Le paiement par la Barclays d’une amende d’un montant considérable (365 millions d’euros) n’aurait dû être qu’une façon de tourner la page sur des événements datant de plusieurs années déjà. D’autant qu’il est clair que dans l’affaire du LIBOR, la Barclays était parmi les seize banques, l’une des moins coupables certainement, et ayant fait preuve de bonne volonté en coopérant avec les autorités, ceci expliquant d’ailleurs le rabais de 30% dont elle bénéficie en Grande-Bretagne sur le montant de l’amende.
Il serait caricatural de n’évoquer qu’un « simple exercice de com ayant mal tourné » puisqu’il s’agit quand même de décisions de justice, mais les régulateurs auraient pu espérer que le point final mis à l’affaire serait reçu par le public avec la même indifférence que celui-ci avait témoignée lorsqu’elle éclata en avril 2008. Il n’en a rien été. Comment expliquer alors ce retard à l’allumage de quatre ans dans l’indignation du public ?

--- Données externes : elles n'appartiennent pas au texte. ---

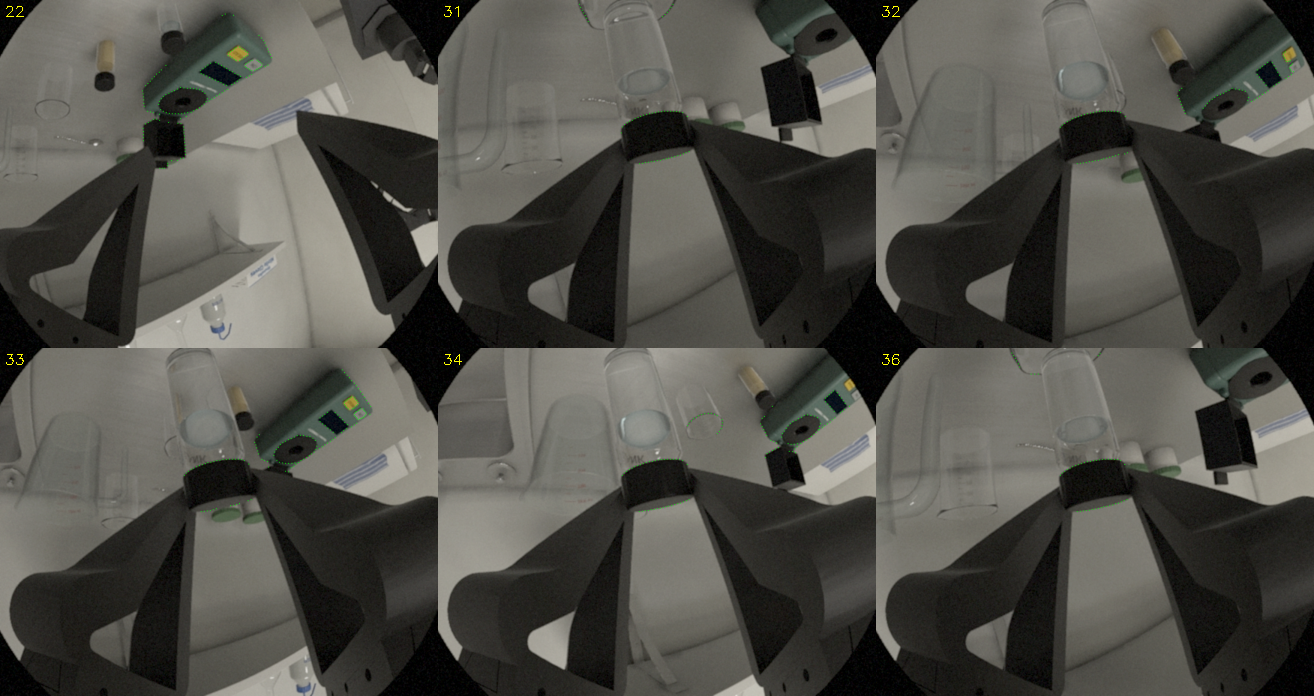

L’explication nécessite ce que le physicien appelle un effet « non-linéaire » : le passage d’un seuil faisant qu’une situation change soudain de nature. On pense au Magicien d’Oz (1900) de Frank Baum, où l’ouverture accidentelle d’un rideau fait découvrir que le monde enchanté (métaphore du système monétaire américain) n’est qu’un artifice mis en scène par un vieillard poussant des manettes.
Ce qui a brutalement levé le rideau pour les Britanniques et leur a indiqué sous quelle lumière l’affaire du LIBOR devait être vue, c’est bien sûr l’affaire Murdoch.
Les Britanniques découvriraient en 2011 que 4.000 d’entre eux avaient leur boîte vocale piratée par News of the World, organe de presse « de caniveau » appartenant à l’empire de presse de Rupert Murdoch, Australien d’origine devenu Américain. Parmi les victimes : des vedettes, des membres de la famille royale, mais aussi des sans-grade : soldats de retour d’Afghanistan, rescapés d’attentats londoniens.
L’affaire était apparue en surface quand le téléphone d’une adolescente assassinée avait été piraté et certains messages effacés par un journaliste de News of the World, faisant espérer à ses proches qu’elle soit encore en vie. Les plaintes des victimes n’aboutissaient jamais parce que Murdoch corrompait parallèlement les services de police qui étouffaient alors les affaires. La colère éclaterait dans l’opinion et les projecteurs se dirigeraient vers la porte tournante à grande vitesse existant entre sbires de l’empire Murdoch et membres du gouvernement britannique. L’étroitesse des relations entre David Cameron, premier ministre et Rupert Murdoch lui-même, se situait sans aucun doute dans la zone d’inconfort.
Sous le nouvel éclairage, la fraude à la petite semaine chez Barclays, révélée dans les attendus du FSA (Financial Services Authority), le régulateur britannique, cessait d’être de la malhonnêteté ordinaire, pour apparaître comme l’un des révélateurs parmi d’autres d’une classe dirigeante arrogante, ne s’embarrassant pas de règles et arrangeant les affaires selon son bon plaisir, tout en ne maintenant que le minimum d’apparences nécessaires.
L’affaire du LIBOR, c’est l’histoire du dévot qui a toujours accepté comme parole d’évangile les prêches de son prêtre, mais qui cesse soudainement de croire à tout ce qu’il a entendu parce qu’il découvre accidentellement que la barbe que celui-ci porte est fausse.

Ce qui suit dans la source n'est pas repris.